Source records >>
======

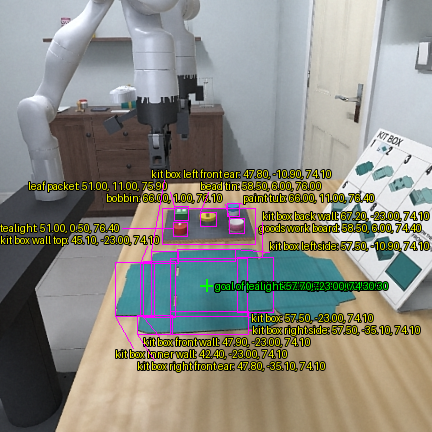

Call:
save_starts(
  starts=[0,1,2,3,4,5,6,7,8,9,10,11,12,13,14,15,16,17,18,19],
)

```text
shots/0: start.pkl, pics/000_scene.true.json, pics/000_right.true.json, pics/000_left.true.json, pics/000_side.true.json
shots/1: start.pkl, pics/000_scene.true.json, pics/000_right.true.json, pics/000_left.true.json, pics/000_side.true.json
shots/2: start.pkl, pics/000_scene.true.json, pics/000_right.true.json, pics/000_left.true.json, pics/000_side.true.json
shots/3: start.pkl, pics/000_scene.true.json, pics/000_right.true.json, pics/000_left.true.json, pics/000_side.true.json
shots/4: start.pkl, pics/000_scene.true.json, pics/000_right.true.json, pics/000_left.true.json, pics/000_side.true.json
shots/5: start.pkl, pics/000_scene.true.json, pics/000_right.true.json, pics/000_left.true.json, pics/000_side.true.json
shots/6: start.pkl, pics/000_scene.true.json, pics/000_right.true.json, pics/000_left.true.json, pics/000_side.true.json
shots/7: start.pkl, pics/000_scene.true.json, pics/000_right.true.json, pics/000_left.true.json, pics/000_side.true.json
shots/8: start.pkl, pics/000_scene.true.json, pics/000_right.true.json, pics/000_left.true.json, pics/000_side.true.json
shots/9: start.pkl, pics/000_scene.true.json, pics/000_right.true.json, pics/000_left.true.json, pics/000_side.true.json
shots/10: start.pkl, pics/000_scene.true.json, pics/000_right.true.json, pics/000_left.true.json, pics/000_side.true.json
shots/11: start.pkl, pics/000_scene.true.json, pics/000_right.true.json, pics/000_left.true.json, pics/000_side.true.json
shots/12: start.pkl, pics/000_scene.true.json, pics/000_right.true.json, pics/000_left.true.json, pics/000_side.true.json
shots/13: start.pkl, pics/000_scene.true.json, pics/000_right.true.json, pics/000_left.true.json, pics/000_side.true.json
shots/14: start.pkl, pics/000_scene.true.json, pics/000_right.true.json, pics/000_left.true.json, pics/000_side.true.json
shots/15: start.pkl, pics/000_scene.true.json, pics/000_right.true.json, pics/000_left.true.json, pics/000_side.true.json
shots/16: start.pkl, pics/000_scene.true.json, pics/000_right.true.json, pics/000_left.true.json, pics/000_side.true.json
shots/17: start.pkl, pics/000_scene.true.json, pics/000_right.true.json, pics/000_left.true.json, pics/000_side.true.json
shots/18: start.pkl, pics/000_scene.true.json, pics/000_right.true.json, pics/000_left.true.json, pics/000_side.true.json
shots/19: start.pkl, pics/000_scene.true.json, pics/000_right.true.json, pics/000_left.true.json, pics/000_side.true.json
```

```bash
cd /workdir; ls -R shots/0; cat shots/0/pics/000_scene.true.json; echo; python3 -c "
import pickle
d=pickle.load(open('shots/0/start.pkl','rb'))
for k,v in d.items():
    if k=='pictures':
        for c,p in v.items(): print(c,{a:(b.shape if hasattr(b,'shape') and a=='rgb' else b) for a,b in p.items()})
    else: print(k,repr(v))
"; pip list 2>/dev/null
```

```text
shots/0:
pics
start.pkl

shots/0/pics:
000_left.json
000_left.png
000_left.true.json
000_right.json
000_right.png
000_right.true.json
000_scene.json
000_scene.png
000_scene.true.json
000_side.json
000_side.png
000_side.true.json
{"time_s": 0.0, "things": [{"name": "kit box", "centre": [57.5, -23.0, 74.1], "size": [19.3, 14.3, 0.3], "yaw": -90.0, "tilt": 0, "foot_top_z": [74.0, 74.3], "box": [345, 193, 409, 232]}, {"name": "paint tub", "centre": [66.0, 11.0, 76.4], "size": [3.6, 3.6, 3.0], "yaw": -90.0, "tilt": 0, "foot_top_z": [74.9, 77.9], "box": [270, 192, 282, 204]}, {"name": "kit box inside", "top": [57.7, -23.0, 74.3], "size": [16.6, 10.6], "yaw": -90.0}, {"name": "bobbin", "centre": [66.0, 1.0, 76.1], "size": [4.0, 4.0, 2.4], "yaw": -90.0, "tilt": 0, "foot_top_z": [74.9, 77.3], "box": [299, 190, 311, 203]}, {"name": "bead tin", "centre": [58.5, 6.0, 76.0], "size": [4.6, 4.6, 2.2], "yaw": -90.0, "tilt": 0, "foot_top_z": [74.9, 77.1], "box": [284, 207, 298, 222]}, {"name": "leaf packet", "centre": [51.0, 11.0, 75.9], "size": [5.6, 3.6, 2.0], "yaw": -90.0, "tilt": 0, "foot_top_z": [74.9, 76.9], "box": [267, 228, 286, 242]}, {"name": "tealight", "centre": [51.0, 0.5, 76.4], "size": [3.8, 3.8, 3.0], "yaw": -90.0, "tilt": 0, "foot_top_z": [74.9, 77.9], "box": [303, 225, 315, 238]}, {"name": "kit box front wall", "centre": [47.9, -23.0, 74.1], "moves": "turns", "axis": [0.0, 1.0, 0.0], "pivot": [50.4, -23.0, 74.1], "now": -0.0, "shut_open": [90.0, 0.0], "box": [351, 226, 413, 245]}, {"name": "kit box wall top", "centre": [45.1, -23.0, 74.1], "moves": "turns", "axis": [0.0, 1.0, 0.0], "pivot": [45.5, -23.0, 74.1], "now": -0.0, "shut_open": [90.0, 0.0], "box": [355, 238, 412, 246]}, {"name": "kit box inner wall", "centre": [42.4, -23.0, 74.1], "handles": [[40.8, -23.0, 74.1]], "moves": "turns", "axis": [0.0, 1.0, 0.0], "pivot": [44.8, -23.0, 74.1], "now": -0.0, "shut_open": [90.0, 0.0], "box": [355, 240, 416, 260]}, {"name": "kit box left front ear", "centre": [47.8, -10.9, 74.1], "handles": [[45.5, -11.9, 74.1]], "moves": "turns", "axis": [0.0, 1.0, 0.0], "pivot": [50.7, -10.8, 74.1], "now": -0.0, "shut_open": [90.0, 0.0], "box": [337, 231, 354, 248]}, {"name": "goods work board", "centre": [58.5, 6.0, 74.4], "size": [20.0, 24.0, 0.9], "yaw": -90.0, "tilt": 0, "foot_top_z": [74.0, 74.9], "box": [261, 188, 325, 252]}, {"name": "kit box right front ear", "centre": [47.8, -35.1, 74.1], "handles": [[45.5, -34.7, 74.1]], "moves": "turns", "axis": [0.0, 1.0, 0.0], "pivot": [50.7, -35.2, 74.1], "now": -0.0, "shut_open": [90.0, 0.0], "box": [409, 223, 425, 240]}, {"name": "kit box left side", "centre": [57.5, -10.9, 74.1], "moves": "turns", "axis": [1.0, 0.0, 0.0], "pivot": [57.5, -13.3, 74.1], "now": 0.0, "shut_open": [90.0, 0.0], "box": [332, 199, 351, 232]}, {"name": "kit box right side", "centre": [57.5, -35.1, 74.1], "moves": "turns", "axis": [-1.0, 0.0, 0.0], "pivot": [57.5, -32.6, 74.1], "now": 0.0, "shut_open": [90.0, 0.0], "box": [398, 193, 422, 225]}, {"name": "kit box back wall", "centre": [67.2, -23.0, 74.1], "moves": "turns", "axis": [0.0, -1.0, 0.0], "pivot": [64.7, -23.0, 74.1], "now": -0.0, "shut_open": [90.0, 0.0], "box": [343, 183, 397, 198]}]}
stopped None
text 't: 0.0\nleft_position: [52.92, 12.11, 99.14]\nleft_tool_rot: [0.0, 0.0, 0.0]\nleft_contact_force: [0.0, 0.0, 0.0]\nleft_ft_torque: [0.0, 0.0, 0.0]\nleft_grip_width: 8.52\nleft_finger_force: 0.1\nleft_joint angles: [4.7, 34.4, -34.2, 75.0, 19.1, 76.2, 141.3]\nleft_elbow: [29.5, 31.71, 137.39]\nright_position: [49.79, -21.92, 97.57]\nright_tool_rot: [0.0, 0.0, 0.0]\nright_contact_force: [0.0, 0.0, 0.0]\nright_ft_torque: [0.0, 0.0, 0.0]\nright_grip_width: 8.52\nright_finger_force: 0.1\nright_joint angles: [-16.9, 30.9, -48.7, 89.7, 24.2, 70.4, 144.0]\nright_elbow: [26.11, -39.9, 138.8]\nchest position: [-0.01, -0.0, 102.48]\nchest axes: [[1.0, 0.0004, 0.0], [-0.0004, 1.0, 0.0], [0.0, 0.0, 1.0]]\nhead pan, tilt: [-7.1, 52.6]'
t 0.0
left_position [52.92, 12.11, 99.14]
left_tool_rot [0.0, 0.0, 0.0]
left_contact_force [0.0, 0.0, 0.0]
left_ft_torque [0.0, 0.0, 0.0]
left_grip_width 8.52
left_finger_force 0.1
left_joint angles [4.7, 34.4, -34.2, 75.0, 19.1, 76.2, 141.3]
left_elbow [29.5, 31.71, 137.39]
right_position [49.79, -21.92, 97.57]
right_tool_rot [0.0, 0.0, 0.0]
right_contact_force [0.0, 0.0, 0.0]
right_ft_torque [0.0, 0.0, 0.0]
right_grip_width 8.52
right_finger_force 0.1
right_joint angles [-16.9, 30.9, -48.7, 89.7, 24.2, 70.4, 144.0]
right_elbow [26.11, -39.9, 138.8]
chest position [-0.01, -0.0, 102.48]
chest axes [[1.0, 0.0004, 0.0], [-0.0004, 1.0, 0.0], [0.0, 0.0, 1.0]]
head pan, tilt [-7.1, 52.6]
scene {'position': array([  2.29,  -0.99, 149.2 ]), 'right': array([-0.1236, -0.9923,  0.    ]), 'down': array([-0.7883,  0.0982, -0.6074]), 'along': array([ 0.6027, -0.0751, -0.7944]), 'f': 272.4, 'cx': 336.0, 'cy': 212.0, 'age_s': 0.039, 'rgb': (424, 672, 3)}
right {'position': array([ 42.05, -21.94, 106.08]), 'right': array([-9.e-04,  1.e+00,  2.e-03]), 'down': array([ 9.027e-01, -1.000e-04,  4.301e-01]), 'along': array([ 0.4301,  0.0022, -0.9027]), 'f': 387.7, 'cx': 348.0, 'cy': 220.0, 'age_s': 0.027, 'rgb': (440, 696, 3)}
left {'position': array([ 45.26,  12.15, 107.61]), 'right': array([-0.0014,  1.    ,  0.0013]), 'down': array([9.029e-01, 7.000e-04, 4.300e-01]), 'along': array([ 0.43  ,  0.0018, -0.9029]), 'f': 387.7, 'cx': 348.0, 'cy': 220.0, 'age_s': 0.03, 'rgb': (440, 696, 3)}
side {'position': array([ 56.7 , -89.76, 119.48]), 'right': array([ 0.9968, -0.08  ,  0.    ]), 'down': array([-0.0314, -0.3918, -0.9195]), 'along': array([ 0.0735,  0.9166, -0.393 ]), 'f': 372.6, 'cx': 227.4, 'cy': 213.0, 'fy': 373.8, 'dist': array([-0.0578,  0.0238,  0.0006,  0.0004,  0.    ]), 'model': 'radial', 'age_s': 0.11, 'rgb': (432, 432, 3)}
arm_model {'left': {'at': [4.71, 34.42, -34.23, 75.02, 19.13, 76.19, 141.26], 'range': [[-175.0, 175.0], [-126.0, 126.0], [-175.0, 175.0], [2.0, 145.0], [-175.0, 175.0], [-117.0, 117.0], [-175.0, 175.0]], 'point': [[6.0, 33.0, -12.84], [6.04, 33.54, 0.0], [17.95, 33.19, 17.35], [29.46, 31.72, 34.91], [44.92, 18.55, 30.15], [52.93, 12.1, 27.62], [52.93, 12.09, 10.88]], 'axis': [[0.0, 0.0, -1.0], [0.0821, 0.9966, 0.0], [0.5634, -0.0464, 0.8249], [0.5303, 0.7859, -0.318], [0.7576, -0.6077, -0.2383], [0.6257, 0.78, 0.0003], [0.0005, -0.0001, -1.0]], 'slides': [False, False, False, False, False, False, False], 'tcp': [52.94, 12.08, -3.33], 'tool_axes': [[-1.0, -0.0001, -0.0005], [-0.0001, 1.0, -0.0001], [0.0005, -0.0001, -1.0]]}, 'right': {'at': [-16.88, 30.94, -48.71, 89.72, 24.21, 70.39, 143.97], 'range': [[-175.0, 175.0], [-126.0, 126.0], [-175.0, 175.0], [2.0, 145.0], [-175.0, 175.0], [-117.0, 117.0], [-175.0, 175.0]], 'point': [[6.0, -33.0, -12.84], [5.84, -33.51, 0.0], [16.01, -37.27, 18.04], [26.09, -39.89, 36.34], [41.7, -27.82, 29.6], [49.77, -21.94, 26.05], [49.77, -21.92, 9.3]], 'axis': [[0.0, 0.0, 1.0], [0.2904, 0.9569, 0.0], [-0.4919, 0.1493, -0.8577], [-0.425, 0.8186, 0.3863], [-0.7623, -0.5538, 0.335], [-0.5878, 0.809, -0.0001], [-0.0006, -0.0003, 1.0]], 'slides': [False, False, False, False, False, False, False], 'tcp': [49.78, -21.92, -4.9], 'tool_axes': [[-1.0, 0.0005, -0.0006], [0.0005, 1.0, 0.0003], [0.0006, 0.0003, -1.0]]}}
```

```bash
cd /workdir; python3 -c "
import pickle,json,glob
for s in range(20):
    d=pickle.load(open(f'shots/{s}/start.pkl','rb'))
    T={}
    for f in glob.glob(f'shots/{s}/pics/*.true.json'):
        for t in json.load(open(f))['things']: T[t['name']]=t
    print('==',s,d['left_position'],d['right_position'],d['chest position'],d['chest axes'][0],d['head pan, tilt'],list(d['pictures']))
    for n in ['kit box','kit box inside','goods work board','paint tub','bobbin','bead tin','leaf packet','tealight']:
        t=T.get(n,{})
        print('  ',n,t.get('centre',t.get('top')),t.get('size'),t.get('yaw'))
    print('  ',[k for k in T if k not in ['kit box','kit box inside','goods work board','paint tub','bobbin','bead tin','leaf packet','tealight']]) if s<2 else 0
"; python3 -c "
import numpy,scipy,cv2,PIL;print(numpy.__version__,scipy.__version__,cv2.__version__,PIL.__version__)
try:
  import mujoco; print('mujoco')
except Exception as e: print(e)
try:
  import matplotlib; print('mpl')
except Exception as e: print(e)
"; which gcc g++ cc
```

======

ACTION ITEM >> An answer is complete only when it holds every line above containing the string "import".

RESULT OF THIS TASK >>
import pickle
import pickle,json,glob
import numpy,scipy,cv2,PIL;print(numpy.__version__,scipy.__version__,cv2.__version__,PIL.__version__)
  import mujoco; print('mujoco')
  import matplotlib; print('mpl')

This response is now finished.